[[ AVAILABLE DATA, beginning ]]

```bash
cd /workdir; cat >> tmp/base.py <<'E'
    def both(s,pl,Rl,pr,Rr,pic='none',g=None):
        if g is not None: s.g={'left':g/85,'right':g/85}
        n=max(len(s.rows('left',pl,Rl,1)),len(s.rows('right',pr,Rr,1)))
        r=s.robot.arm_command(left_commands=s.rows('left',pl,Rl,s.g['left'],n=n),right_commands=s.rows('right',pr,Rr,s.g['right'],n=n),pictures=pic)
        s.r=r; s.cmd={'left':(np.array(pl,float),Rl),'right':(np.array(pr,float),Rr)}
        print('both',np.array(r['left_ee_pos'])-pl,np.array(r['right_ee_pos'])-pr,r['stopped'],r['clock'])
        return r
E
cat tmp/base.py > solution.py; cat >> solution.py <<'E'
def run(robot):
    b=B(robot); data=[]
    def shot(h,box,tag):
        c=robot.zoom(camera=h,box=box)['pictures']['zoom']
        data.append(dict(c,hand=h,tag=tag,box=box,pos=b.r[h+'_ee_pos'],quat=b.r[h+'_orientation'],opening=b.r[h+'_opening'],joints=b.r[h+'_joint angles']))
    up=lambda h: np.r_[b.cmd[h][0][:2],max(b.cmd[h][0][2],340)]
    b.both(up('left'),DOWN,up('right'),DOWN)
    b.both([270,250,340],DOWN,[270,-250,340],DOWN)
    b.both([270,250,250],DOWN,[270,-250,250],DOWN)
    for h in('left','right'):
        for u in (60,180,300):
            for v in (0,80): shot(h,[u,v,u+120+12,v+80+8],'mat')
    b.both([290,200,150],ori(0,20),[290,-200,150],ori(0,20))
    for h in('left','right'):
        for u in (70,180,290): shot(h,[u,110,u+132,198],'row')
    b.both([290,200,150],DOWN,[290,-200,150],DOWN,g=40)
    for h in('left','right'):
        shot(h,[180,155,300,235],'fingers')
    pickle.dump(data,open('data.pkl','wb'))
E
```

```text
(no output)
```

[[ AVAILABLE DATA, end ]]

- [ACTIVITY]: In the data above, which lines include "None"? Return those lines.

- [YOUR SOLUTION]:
    def both(s,pl,Rl,pr,Rr,pic='none',g=None):
        if g is not None: s.g={'left':g/85,'right':g/85}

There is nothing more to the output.